Here's how this discipline works:

#1 Ask the most basic but crucial question, "Is this for us?"

Before diving into implementation details or resource allocation, leadership teams must evaluate new or emerging ideas against purpose and long-term success factors.

  • Does this align with our mission and vision?
  • Is this truly our opportunity to pursue, or are we being distracted by something that belongs to someone else?

A clear mission, shared vision, and well-defined core values make this evaluation straightforward. 

#2 Ask, "Does this change our current plans and priorities?"

Leadership teams must decide:

  • Should we modify our existing priorities now?
  • Can this wait for our next planning cycle?

#3 Finally, ask: "Can we do this effectively, and will it provide meaningful returns?"
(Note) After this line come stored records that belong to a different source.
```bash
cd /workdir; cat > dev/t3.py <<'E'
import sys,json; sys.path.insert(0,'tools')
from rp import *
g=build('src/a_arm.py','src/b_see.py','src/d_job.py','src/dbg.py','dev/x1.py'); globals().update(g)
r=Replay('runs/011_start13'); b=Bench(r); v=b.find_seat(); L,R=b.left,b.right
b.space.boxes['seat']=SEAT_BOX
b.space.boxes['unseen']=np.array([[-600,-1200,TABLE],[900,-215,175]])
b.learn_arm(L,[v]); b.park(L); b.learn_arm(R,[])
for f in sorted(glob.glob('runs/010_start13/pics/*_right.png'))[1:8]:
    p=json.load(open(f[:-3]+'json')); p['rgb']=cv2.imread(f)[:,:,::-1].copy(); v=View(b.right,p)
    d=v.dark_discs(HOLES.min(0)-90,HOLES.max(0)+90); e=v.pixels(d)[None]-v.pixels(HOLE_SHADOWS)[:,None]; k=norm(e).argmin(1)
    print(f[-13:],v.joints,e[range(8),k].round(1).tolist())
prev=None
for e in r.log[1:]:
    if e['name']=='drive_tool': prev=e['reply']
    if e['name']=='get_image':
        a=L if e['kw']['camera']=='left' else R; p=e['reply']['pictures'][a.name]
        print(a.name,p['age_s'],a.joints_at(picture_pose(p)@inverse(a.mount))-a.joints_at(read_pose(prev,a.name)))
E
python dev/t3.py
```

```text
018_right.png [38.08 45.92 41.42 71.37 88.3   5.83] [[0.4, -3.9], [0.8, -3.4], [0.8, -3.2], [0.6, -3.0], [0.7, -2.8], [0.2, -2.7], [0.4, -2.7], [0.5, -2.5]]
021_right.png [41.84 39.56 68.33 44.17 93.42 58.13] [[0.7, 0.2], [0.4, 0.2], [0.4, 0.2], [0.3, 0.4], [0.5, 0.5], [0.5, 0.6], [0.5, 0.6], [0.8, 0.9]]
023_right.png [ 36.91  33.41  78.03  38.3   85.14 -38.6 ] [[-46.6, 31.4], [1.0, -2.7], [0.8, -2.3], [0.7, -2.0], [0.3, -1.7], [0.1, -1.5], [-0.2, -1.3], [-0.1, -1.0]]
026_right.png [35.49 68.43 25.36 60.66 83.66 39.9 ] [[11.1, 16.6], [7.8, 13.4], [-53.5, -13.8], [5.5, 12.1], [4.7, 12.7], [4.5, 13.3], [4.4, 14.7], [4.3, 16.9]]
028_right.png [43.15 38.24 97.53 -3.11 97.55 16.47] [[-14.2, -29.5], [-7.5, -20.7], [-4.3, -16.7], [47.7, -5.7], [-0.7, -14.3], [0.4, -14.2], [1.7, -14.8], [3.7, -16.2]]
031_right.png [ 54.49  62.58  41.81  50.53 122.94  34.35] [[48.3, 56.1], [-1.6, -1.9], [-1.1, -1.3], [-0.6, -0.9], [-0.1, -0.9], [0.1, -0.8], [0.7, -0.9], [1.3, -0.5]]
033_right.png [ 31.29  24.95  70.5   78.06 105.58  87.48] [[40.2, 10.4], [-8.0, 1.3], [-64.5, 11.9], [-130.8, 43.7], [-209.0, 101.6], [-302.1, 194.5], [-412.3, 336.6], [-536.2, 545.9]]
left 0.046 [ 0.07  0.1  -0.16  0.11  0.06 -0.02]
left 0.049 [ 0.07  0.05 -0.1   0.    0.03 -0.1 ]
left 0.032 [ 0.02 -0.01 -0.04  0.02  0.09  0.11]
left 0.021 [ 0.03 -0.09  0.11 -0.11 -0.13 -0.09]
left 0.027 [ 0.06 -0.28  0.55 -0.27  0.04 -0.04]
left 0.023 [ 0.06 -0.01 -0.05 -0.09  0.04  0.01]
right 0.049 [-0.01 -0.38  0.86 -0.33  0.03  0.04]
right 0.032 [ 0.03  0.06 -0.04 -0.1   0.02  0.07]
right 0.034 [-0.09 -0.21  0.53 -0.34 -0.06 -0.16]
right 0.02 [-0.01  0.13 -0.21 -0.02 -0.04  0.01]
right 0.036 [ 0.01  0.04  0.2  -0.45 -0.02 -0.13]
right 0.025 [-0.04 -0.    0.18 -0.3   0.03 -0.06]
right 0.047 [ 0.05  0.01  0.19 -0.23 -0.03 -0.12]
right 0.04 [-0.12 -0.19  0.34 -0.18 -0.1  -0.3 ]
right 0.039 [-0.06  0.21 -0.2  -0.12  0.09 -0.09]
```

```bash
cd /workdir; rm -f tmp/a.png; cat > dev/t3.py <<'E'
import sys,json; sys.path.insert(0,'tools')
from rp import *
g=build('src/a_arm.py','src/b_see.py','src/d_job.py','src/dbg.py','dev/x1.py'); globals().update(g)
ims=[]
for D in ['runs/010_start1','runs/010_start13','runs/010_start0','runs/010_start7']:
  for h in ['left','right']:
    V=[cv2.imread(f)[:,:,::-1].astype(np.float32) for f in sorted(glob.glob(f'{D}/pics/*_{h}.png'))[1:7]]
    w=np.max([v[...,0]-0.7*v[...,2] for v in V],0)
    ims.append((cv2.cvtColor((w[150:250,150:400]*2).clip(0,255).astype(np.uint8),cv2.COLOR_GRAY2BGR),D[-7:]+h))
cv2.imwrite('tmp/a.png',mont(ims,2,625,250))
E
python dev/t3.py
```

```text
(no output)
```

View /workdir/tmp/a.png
This level involves detailed planning:

  • Resource requirements and timing
  • Implementation approach
  • Leadership and team assignments
  • Cost-benefit analysis
  • Trade-off evaluations
  • Timeline and urgency assessment

This three-level framework is particularly powerful in preventing organizations from wasting resources on detailed planning for opportunities that should have been filtered out in early strategic alignment queries.

Many of our clients rave about this management discipline. One noted, "Before implementing this discipline, we spent countless hours planning initiatives that never should have made it past the first strategic question."

C. Creating a Greenhouse for Innovation

A pharmaceutical company developed an innovative approach to nurturing new opportunities without derailing its core business. They created what they called "Innovation Pods":

  • Small teams of 3-4 people
  • 20% time allocation for new project development
  • 6-week evaluation cycles
  • Clear go/no-go criteria for moving projects forward
  • Limiting the total number of “Innovation Pods” operating at any time

This system allowed them to explore new opportunities while maintaining focus on their core business. In its first year, this approach led to the integration of two successful product launches into the existing product pipeline without disrupting the deadlines for core product enhancements.


Making It Work in Your Organization

The key to implementing these solutions starts with having a robust strategic plan that serves as your decision-making compass. As one CEO put it, "Without a clear strategic plan, you're just managing tactics. With one, every decision becomes clearer."

Begin by assessing two critical elements in your organization:

  1. The strength of your strategic plan - Does it clearly define your mission, vision, and strategic priorities in a way that can guide management decisions?
  2. Your decision-making discipline - How rigorously do you apply strategic criteria when evaluating new opportunities?

If you're seeing any of the warning signs discussed earlier, start by strengthening these foundational elements. A strong strategic plan combined with disciplined decision-making creates the framework needed for your innovation greenhouse to thrive.

The foundation for maintaining strategic focus is having a clear strategic plan and the discipline to use it consistently in decision-making. Without this foundation, even the best frameworks and methods will fall short. As one CEO put it, "Our strategic plan isn't just a document we review annually - it's our core decision-making tool."

Remember, regaining and maintaining strategic focus is a journey that starts with a clear strategic plan and requires the discipline to use it consistently. While it demands vigilance and regular reassessment, the rewards - increased efficiency, higher team morale, and better performance - make it well worth the effort.